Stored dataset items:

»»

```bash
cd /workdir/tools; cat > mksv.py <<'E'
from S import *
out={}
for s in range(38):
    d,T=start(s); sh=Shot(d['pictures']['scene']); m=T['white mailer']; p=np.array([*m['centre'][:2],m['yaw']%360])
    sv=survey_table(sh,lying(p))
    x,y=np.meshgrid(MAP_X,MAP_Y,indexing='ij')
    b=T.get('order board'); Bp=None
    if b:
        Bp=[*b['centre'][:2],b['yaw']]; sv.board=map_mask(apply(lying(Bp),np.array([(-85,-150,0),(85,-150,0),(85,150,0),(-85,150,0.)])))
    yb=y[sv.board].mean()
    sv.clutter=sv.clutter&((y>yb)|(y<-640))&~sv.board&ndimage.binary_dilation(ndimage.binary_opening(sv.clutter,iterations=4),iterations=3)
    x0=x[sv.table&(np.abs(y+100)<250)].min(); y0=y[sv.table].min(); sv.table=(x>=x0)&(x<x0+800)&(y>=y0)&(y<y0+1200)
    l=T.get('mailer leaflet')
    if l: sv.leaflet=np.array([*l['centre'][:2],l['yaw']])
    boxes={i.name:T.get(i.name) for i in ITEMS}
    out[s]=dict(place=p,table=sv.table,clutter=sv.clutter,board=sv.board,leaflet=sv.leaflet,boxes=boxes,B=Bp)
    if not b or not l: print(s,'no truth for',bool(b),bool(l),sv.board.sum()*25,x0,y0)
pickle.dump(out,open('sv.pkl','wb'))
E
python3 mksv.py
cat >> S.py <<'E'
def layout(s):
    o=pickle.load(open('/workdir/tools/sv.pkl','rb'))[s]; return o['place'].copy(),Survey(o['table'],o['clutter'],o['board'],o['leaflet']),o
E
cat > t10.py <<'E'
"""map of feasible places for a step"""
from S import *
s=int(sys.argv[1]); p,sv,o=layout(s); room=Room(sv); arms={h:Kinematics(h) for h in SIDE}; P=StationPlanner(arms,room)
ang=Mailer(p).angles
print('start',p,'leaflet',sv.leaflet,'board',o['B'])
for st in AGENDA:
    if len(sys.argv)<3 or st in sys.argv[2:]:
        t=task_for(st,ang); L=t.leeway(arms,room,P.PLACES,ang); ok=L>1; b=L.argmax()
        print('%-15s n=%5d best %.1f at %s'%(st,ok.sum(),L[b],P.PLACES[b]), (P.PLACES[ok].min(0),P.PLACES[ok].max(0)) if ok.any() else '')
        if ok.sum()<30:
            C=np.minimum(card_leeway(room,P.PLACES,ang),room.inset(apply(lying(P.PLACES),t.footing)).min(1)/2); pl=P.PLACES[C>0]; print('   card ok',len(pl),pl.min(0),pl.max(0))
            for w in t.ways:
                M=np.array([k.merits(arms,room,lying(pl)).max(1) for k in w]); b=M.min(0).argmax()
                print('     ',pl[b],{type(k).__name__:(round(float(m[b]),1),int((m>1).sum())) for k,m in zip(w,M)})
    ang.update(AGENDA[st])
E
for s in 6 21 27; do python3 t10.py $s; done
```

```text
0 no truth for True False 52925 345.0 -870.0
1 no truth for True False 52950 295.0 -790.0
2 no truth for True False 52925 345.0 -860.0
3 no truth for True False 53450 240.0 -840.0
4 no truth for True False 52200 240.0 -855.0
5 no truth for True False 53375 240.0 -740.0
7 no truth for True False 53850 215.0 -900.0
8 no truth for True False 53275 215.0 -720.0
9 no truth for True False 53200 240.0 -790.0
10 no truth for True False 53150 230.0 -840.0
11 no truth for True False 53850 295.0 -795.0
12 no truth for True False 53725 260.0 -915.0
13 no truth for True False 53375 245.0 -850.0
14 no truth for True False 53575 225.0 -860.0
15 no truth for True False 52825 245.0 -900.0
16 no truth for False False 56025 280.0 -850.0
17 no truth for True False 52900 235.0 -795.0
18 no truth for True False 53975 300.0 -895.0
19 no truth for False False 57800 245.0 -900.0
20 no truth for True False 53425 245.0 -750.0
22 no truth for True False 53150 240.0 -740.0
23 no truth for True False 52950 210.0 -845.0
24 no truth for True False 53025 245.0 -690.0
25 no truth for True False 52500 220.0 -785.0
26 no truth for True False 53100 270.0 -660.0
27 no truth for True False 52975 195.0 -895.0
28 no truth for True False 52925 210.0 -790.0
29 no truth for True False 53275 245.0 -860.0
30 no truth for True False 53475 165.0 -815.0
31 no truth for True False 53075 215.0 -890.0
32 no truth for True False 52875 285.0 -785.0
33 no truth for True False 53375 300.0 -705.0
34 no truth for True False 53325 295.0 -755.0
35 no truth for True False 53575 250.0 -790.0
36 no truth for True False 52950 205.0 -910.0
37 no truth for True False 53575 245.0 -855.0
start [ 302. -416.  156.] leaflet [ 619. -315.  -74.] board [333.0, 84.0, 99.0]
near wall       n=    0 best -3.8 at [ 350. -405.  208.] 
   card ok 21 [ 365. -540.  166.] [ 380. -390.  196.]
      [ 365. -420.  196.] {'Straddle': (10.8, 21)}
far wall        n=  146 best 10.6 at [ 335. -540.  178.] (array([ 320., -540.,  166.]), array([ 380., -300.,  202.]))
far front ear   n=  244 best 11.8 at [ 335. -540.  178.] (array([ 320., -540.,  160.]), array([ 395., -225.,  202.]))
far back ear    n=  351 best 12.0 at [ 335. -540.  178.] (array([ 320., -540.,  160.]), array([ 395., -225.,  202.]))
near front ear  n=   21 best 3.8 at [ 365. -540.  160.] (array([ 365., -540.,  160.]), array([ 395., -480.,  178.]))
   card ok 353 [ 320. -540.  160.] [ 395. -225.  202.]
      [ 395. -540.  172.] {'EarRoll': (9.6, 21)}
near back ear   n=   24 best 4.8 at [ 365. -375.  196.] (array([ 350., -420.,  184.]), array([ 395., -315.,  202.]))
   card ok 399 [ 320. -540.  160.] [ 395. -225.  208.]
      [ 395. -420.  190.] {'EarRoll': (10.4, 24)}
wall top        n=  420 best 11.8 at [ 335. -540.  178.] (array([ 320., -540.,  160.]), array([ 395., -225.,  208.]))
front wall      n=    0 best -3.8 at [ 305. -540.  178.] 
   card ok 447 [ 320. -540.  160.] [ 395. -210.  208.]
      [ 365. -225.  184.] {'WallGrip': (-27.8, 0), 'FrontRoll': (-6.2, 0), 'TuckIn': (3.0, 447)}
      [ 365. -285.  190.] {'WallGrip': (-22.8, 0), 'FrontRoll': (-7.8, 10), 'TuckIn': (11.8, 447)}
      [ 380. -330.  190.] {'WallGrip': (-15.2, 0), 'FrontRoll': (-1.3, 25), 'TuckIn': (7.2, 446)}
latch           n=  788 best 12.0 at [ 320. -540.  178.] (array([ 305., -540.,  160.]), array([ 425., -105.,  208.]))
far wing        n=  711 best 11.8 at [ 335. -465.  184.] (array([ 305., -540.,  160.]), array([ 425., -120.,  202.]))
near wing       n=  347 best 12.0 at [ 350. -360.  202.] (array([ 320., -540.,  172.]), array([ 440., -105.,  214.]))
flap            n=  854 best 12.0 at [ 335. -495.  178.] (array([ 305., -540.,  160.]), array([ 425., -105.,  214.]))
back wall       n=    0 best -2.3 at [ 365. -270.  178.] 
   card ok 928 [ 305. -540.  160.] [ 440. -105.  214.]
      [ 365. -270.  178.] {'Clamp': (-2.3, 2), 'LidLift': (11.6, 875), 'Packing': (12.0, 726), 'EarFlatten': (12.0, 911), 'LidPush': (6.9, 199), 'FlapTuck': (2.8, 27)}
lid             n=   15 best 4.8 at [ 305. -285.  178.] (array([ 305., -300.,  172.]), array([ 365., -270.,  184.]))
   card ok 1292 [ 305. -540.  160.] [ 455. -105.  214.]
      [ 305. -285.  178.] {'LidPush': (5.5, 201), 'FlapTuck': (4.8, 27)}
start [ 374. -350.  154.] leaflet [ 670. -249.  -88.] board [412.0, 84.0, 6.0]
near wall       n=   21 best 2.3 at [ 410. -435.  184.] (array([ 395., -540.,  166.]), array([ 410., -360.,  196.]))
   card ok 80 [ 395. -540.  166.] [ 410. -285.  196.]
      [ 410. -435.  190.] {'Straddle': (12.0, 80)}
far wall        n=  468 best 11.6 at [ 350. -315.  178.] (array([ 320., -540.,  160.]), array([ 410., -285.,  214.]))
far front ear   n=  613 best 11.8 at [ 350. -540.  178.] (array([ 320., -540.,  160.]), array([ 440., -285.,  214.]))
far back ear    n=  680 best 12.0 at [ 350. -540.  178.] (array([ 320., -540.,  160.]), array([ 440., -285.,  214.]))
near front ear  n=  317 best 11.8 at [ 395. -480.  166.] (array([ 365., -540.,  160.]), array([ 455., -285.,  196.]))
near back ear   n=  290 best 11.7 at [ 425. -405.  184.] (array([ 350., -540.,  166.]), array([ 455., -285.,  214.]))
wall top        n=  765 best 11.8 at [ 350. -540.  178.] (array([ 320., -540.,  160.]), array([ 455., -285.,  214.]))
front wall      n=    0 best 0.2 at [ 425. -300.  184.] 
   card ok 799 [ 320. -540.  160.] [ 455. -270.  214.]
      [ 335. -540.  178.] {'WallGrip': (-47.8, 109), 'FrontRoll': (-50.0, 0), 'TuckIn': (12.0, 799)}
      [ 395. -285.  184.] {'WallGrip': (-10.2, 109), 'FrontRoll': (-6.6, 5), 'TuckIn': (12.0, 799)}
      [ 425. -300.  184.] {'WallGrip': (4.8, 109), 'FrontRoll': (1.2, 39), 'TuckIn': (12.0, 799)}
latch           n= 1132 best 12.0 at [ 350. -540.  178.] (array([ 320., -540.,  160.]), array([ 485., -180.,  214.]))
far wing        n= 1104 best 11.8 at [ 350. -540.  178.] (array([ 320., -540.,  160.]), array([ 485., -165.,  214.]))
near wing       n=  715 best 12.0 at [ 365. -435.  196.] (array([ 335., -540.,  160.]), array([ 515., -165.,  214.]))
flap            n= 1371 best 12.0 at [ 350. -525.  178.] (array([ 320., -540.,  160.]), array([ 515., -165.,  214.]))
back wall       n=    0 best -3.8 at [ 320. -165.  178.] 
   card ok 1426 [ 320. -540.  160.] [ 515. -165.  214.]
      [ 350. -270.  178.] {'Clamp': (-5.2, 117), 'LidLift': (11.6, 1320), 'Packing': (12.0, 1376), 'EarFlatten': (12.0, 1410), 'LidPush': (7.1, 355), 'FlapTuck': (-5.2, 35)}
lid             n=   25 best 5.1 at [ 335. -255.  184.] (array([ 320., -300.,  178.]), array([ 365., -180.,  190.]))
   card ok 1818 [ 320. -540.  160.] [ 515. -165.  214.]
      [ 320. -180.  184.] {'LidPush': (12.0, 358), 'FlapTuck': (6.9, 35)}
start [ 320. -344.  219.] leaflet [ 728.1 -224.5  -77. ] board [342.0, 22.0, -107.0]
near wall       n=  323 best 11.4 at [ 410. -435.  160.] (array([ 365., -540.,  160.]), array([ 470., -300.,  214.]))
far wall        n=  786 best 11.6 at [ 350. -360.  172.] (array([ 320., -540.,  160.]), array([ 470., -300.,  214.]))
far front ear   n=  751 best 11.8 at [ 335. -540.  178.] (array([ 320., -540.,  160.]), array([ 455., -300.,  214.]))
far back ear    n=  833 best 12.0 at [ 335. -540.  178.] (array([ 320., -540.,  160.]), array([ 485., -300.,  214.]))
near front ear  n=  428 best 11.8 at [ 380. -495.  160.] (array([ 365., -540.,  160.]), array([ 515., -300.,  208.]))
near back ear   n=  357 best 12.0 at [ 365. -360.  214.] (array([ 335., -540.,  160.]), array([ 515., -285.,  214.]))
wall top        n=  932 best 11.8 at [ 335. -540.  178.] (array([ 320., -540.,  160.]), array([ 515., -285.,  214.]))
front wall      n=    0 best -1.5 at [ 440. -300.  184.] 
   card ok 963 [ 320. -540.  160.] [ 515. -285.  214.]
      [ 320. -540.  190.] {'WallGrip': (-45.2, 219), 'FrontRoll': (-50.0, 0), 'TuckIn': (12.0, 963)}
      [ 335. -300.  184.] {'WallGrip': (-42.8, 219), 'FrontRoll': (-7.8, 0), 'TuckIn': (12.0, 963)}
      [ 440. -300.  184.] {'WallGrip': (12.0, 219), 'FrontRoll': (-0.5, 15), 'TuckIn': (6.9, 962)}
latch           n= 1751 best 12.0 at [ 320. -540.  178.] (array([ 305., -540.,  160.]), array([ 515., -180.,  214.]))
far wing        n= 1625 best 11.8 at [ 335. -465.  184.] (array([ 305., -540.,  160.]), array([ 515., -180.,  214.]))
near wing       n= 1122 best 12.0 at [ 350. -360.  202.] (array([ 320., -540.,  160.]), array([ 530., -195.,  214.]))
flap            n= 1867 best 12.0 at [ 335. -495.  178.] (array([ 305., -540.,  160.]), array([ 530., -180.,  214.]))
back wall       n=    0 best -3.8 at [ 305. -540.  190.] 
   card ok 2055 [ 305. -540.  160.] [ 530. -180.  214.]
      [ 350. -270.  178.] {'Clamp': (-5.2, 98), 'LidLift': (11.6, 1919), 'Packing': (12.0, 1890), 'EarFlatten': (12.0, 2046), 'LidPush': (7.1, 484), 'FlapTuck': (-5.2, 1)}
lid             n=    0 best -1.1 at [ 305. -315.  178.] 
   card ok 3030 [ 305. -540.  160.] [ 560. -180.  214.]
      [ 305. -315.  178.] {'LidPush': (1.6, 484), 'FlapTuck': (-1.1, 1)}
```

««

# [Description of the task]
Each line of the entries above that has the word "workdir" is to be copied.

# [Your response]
cd /workdir/tools; cat > mksv.py <<'E'
    o=pickle.load(open('/workdir/tools/sv.pkl','rb'))[s]; return o['place'].copy(),Survey(o['table'],o['clutter'],o['board'],o['leaflet']),o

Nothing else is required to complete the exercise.